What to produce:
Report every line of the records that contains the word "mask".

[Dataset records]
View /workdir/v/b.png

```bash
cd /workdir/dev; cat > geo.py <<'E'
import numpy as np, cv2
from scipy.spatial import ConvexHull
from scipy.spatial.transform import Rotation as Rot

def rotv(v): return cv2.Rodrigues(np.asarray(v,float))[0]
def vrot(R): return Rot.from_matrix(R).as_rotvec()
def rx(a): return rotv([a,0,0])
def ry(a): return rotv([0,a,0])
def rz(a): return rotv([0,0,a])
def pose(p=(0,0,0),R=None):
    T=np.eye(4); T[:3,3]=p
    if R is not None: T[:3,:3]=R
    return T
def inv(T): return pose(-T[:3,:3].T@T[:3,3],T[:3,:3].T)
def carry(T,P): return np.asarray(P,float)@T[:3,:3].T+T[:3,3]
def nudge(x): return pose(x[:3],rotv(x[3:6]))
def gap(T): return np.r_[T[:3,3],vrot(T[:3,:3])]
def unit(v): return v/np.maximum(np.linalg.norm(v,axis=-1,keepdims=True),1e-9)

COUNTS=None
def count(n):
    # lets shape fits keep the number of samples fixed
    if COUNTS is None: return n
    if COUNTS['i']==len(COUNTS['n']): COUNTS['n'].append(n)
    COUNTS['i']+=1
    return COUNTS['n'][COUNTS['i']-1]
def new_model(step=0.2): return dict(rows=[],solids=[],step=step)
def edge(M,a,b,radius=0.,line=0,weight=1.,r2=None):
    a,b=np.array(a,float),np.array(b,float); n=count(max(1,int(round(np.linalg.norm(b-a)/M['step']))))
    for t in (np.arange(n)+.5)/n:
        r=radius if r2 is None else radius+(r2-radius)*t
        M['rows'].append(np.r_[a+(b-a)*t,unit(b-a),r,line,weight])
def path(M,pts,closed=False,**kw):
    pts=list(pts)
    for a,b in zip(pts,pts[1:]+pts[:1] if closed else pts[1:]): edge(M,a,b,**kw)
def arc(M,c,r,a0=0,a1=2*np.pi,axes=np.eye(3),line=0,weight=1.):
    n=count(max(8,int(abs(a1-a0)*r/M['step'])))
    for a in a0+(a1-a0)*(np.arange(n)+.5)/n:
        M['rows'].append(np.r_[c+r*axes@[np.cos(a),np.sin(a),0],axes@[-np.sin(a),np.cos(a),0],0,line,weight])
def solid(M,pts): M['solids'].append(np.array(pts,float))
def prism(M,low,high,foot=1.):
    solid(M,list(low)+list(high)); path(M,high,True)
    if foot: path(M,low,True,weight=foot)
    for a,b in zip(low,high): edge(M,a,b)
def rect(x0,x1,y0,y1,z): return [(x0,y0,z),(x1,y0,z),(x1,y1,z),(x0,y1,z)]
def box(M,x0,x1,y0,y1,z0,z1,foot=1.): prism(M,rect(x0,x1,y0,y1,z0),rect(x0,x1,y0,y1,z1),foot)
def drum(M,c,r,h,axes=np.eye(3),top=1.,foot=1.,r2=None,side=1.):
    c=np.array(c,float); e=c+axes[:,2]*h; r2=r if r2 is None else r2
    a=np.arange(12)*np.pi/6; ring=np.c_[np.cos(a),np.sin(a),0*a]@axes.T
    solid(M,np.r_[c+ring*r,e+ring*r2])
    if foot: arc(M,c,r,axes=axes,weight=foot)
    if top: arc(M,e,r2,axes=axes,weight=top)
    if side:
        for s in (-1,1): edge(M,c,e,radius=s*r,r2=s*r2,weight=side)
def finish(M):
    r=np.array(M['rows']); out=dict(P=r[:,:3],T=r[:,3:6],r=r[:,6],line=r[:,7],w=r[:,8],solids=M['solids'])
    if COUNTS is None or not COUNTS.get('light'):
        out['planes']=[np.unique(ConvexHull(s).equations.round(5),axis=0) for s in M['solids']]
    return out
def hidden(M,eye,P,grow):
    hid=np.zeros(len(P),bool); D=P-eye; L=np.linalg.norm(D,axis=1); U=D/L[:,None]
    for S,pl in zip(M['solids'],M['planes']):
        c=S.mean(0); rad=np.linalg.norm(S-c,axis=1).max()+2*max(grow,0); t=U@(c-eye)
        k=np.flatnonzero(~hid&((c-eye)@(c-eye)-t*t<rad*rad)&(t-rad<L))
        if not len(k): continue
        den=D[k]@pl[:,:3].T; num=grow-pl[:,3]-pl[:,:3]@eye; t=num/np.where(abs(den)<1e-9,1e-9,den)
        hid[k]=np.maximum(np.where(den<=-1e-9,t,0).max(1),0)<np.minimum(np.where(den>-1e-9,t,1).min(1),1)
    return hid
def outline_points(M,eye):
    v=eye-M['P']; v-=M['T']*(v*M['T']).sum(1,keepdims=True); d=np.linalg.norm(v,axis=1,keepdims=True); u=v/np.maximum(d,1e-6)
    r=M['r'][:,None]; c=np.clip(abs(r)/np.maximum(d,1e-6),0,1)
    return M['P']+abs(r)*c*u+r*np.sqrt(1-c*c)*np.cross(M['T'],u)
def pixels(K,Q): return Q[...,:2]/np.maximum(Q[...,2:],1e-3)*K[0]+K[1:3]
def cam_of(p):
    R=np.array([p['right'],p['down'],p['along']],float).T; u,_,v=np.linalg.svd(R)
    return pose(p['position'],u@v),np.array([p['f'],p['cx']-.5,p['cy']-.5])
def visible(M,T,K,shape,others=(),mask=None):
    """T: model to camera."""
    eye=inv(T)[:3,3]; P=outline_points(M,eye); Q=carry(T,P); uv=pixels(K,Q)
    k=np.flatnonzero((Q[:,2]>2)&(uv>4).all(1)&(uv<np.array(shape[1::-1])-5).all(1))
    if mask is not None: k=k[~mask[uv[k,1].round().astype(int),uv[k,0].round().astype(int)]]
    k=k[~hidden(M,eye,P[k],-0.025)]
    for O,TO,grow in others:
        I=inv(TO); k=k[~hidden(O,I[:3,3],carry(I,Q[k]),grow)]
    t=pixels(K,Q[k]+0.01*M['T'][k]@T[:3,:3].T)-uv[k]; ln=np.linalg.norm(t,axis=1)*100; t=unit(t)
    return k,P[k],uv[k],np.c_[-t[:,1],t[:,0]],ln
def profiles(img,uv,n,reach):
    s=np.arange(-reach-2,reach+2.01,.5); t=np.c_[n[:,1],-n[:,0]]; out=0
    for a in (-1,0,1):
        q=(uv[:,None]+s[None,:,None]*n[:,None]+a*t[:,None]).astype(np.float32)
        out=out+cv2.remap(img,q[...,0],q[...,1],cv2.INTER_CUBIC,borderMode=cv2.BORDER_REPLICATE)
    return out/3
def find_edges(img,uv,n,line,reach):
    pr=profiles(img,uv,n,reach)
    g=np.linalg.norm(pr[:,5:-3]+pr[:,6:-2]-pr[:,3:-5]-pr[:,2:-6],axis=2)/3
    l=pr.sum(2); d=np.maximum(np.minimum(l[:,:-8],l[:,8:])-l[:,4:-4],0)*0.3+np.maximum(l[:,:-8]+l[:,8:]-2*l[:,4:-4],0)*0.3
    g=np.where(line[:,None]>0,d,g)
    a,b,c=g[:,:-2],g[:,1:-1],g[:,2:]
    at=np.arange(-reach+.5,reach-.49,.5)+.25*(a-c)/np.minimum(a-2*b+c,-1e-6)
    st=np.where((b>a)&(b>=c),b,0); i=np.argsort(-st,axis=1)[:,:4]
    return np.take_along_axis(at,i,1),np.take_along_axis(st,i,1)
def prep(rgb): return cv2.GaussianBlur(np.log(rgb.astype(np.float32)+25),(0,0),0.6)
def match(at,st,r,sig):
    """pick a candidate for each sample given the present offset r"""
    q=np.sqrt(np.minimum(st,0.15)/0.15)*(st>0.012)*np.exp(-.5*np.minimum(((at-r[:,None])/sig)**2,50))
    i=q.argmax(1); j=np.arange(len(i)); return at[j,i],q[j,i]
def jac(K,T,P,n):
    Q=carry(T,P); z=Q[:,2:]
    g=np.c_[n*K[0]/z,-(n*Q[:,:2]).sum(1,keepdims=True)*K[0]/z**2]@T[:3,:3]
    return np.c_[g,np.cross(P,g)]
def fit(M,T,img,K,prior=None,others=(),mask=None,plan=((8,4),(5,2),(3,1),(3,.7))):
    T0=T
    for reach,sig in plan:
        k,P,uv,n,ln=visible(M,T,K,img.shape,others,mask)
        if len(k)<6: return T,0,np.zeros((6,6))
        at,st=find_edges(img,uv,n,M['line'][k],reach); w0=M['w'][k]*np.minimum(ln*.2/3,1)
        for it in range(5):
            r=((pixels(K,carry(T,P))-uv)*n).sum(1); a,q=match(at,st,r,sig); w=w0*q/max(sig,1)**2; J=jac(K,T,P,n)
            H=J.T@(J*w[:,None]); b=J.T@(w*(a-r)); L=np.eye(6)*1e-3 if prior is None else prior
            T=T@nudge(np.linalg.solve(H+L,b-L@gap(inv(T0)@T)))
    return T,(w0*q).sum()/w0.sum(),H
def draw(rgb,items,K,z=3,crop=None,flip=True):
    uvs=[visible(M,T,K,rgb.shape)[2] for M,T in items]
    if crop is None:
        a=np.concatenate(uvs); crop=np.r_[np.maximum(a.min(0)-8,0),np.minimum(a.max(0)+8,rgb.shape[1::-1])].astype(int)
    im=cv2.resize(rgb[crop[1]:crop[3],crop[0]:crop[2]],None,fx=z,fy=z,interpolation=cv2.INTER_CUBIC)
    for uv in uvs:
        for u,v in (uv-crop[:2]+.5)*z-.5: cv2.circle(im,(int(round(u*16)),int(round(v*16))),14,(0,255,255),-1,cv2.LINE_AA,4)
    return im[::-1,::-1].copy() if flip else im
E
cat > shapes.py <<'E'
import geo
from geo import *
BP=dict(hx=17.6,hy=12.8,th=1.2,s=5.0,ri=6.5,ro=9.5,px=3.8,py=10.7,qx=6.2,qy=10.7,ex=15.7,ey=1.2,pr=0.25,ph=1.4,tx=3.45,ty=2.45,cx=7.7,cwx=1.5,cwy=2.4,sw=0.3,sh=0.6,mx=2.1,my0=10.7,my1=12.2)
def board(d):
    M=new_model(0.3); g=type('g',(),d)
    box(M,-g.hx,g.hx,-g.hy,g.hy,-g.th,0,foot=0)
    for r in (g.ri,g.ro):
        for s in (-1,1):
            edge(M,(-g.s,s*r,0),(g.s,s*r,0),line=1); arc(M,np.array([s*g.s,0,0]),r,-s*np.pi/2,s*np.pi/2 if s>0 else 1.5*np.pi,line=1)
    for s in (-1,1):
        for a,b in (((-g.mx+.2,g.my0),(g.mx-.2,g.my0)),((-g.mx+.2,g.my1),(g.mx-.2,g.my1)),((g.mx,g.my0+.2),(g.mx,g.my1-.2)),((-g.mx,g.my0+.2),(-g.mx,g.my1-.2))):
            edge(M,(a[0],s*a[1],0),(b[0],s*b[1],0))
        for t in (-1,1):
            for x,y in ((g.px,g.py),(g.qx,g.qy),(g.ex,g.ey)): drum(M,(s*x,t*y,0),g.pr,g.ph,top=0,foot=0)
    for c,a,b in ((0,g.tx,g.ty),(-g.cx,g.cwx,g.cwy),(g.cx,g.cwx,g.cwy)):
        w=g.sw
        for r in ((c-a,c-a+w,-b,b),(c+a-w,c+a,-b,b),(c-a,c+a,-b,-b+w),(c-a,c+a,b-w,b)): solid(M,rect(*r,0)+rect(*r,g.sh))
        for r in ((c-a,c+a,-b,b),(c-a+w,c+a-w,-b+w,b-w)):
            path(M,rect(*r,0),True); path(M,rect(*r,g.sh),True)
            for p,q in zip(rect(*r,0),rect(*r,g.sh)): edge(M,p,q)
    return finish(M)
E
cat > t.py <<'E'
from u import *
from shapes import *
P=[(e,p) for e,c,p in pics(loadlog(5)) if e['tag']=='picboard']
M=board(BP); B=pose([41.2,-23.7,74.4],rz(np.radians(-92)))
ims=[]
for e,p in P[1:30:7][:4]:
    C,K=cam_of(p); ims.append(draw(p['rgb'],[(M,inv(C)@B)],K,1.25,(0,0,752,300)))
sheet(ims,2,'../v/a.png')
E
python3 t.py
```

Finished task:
def visible(M,T,K,shape,others=(),mask=None):
    if mask is not None: k=k[~mask[uv[k,1].round().astype(int),uv[k,0].round().astype(int)]]
def fit(M,T,img,K,prior=None,others=(),mask=None,plan=((8,4),(5,2),(3,1),(3,.7))):
        k,P,uv,n,ln=visible(M,T,K,img.shape,others,mask)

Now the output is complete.